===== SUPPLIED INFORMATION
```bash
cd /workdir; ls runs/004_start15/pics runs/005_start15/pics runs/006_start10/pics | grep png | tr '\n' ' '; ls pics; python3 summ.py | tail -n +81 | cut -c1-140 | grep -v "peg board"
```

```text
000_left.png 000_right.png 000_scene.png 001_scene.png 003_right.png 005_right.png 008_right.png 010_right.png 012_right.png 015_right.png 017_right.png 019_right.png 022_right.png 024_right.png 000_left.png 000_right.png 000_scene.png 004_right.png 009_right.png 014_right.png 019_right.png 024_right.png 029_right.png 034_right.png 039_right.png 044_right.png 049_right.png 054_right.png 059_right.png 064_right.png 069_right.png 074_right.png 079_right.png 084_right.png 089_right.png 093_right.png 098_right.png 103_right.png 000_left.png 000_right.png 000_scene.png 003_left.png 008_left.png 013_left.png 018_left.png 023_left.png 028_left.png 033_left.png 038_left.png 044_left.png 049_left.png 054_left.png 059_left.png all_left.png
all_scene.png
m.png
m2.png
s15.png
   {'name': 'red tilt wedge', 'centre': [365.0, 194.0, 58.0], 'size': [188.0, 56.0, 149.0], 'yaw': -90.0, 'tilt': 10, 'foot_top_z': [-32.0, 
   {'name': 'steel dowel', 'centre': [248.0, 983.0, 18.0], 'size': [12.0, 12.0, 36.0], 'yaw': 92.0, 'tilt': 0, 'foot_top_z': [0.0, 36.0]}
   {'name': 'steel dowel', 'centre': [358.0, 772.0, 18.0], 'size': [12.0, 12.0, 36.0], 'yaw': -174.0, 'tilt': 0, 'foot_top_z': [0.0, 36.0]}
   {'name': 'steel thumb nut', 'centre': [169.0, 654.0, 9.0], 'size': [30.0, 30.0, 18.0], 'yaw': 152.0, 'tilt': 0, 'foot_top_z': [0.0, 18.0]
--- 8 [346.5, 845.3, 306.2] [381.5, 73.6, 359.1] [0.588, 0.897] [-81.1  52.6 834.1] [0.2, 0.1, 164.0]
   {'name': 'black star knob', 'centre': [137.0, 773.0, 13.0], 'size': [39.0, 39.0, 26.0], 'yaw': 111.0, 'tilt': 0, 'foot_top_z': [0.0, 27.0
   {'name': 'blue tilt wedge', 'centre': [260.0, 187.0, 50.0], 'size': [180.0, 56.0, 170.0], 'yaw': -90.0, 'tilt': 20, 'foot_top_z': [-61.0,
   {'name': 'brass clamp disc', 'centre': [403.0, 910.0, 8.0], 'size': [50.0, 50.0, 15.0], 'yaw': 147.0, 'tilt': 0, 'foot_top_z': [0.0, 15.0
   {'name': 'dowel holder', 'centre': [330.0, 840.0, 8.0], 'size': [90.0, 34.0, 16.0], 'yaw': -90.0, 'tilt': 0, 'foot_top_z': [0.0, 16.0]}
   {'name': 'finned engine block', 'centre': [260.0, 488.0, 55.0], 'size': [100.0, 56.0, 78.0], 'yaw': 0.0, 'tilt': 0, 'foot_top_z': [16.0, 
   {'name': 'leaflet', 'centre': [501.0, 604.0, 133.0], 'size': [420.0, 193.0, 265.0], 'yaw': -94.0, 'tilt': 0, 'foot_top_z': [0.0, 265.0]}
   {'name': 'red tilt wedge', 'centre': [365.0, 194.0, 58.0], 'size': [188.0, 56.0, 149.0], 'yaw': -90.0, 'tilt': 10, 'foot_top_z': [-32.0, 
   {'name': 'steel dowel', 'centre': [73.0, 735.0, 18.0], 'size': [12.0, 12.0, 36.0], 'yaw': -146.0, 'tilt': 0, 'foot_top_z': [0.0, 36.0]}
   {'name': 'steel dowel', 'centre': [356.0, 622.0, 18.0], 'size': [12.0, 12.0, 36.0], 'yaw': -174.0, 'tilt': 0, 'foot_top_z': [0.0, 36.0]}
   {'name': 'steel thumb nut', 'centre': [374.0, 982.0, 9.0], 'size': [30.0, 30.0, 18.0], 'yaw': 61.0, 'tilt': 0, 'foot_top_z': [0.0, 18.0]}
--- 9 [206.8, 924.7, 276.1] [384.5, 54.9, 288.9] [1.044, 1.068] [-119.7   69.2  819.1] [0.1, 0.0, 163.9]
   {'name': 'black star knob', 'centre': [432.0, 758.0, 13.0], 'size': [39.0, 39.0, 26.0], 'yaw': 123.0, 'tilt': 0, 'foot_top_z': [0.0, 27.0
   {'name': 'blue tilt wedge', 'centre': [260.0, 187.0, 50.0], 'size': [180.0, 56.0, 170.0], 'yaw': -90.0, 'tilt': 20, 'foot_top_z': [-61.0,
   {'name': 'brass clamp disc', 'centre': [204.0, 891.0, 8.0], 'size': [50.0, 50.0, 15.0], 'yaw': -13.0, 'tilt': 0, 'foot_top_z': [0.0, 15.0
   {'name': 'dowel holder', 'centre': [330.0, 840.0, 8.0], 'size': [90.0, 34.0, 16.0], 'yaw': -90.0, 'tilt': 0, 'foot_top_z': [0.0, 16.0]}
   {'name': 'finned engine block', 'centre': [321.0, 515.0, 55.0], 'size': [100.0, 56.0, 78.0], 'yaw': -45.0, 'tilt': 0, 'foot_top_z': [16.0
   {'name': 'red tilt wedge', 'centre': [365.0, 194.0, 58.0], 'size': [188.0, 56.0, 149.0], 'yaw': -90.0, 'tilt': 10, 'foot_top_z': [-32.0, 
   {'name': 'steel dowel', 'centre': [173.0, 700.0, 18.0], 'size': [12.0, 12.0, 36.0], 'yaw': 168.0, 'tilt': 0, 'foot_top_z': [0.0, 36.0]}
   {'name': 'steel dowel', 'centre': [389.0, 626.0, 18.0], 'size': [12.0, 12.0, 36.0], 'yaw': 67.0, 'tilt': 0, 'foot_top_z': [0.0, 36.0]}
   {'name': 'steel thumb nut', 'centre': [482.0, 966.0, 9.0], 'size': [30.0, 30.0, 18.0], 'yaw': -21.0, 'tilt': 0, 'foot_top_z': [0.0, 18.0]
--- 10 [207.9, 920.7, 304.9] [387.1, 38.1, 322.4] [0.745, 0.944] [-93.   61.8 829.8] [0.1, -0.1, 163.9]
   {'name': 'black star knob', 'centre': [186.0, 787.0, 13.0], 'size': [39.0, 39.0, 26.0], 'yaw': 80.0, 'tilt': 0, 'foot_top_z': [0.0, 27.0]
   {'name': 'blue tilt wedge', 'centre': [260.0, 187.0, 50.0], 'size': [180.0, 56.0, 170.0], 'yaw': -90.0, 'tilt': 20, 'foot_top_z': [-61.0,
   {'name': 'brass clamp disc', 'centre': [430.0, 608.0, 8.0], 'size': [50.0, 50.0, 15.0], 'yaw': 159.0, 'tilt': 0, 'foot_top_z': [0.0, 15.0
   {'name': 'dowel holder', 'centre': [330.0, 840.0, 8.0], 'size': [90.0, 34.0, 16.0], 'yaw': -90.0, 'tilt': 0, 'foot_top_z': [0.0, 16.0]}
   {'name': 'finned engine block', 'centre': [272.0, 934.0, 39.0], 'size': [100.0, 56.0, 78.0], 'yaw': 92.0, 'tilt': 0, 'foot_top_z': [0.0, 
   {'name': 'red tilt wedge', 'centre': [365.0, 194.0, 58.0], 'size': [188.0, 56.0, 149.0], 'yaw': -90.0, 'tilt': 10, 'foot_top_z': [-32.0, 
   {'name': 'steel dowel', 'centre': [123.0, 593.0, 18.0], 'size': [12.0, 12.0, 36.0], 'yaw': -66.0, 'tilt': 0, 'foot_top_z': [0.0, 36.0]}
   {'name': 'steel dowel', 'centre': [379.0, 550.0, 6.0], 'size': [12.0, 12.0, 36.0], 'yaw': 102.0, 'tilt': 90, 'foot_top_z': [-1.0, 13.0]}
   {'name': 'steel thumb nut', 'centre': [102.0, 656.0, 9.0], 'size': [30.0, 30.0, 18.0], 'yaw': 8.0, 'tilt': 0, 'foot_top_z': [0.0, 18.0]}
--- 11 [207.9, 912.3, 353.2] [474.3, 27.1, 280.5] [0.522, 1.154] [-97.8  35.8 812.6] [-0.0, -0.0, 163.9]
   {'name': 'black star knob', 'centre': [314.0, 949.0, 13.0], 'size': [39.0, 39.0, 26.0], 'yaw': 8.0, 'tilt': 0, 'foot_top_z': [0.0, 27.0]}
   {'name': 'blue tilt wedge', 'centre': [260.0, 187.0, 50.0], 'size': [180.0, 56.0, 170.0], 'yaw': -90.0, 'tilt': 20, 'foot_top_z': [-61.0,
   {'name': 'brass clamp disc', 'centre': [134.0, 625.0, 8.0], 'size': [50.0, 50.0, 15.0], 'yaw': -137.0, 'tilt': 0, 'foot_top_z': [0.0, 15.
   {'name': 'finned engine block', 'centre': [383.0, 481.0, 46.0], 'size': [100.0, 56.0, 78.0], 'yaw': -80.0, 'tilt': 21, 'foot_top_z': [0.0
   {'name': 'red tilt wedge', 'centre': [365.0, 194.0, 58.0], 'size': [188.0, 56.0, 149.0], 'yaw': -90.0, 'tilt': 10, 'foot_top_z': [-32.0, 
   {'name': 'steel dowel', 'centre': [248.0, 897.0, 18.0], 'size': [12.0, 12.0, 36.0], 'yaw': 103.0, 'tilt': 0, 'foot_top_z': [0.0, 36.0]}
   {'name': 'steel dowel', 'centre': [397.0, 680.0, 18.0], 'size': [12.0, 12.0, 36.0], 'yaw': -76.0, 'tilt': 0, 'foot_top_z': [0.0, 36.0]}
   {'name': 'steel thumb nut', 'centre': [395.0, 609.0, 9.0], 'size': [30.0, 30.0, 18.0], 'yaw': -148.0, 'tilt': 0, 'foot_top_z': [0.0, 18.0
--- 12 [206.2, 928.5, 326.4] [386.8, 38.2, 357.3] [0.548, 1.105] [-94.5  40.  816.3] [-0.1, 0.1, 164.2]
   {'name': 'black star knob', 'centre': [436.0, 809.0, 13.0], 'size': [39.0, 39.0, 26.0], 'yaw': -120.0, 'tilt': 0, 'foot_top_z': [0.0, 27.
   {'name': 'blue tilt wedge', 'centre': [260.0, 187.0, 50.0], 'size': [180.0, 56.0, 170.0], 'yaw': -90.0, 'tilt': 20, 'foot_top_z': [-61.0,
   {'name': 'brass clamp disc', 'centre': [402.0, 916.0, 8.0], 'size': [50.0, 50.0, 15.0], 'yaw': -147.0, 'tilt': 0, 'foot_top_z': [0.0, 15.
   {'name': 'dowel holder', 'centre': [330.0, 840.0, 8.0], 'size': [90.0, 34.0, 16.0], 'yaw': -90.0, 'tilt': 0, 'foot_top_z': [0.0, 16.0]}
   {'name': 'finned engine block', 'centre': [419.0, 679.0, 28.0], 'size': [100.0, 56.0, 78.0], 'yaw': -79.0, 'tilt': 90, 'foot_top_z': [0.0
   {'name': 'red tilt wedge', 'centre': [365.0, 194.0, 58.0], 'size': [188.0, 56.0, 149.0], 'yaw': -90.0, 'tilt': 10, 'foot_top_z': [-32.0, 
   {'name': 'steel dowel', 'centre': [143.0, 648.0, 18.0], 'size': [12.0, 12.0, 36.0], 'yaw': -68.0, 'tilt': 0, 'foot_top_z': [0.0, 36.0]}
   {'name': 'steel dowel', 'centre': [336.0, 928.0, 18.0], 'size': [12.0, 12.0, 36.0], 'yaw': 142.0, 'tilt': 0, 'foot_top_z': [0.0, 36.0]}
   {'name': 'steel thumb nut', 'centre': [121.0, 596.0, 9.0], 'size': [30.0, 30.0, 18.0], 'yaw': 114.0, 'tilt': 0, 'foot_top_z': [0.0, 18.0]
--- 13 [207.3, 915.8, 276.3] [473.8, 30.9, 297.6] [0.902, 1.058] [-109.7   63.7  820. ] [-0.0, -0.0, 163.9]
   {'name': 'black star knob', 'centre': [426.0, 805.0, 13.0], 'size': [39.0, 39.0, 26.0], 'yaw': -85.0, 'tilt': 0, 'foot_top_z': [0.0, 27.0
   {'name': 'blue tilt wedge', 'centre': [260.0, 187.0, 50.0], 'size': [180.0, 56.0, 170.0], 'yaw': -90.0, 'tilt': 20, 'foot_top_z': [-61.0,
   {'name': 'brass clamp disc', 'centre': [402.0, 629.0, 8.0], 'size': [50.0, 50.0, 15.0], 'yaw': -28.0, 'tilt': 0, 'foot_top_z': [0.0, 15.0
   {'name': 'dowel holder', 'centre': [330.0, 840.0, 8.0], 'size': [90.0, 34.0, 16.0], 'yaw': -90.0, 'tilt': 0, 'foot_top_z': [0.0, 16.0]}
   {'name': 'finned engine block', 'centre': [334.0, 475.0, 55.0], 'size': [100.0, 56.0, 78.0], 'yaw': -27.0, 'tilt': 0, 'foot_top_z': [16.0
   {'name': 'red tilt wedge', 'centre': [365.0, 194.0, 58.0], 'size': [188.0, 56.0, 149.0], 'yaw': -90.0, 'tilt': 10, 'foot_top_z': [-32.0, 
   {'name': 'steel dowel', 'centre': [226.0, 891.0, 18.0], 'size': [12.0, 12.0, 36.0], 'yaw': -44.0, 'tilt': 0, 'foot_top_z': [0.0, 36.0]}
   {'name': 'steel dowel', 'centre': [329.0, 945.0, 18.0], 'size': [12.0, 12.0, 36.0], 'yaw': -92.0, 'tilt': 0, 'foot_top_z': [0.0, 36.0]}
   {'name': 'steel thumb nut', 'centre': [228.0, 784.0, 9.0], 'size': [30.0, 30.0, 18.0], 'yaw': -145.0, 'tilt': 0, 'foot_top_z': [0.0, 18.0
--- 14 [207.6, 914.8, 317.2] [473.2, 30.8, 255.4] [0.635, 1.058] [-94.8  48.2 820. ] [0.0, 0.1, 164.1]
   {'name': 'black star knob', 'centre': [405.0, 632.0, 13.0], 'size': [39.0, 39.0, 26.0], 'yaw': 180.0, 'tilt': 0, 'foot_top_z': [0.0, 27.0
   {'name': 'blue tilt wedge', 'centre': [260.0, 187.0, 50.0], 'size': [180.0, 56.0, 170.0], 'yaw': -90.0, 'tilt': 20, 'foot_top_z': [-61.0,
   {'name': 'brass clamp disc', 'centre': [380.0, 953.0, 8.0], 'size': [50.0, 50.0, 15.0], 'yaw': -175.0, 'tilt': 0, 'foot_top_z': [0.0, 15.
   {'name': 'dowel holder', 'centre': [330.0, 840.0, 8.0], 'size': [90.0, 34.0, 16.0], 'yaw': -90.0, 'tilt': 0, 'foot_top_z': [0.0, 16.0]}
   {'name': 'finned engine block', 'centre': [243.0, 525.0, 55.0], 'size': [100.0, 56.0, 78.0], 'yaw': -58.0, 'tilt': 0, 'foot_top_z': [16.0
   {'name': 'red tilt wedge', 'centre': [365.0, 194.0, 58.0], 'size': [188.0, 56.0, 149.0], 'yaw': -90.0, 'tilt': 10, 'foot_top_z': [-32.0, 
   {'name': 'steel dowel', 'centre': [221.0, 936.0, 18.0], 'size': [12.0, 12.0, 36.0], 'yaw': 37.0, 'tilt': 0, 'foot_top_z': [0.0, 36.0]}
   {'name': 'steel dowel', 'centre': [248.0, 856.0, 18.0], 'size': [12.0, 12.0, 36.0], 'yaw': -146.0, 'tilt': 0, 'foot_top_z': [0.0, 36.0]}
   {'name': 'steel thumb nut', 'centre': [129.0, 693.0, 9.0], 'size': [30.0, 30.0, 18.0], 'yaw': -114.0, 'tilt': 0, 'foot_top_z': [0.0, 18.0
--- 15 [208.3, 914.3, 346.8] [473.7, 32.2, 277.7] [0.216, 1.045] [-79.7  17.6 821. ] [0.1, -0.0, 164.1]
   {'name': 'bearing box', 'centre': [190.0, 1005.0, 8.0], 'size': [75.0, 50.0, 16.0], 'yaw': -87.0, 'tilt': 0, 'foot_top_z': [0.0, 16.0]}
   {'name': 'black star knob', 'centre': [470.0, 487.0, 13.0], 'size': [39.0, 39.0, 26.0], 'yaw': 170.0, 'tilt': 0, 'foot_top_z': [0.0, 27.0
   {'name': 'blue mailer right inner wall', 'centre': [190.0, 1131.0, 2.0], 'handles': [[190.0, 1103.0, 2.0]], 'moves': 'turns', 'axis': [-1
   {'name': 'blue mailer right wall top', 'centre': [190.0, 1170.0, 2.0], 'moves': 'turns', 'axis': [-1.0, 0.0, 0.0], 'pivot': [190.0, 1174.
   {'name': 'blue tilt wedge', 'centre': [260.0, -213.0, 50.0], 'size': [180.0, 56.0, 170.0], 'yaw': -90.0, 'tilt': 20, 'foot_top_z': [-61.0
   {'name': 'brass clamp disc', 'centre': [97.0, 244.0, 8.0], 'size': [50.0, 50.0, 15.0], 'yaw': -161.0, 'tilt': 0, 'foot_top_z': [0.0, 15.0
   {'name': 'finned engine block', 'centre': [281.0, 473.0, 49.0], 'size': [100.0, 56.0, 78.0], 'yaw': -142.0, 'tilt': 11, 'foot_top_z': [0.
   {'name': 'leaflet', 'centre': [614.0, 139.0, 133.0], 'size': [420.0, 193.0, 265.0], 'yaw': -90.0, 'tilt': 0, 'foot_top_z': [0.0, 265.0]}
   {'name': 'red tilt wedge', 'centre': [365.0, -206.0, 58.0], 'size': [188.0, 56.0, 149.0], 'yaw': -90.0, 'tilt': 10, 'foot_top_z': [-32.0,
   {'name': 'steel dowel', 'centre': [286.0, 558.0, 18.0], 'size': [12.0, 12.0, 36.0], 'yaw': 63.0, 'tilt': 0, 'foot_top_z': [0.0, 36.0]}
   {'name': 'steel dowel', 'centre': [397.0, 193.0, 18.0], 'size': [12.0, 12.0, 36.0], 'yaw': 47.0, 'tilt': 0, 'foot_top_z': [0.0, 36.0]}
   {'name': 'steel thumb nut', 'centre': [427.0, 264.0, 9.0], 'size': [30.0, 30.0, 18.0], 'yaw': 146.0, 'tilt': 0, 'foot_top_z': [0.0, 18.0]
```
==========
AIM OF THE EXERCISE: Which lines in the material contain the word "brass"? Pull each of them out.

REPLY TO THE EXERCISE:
   {'name': 'brass clamp disc', 'centre': [403.0, 910.0, 8.0], 'size': [50.0, 50.0, 15.0], 'yaw': 147.0, 'tilt': 0, 'foot_top_z': [0.0, 15.0
   {'name': 'brass clamp disc', 'centre': [204.0, 891.0, 8.0], 'size': [50.0, 50.0, 15.0], 'yaw': -13.0, 'tilt': 0, 'foot_top_z': [0.0, 15.0
   {'name': 'brass clamp disc', 'centre': [430.0, 608.0, 8.0], 'size': [50.0, 50.0, 15.0], 'yaw': 159.0, 'tilt': 0, 'foot_top_z': [0.0, 15.0
   {'name': 'brass clamp disc', 'centre': [134.0, 625.0, 8.0], 'size': [50.0, 50.0, 15.0], 'yaw': -137.0, 'tilt': 0, 'foot_top_z': [0.0, 15.
   {'name': 'brass clamp disc', 'centre': [402.0, 916.0, 8.0], 'size': [50.0, 50.0, 15.0], 'yaw': -147.0, 'tilt': 0, 'foot_top_z': [0.0, 15.
   {'name': 'brass clamp disc', 'centre': [402.0, 629.0, 8.0], 'size': [50.0, 50.0, 15.0], 'yaw': -28.0, 'tilt': 0, 'foot_top_z': [0.0, 15.0
   {'name': 'brass clamp disc', 'centre': [380.0, 953.0, 8.0], 'size': [50.0, 50.0, 15.0], 'yaw': -175.0, 'tilt': 0, 'foot_top_z': [0.0, 15.
   {'name': 'brass clamp disc', 'centre': [97.0, 244.0, 8.0], 'size': [50.0, 50.0, 15.0], 'yaw': -161.0, 'tilt': 0, 'foot_top_z': [0.0, 15.0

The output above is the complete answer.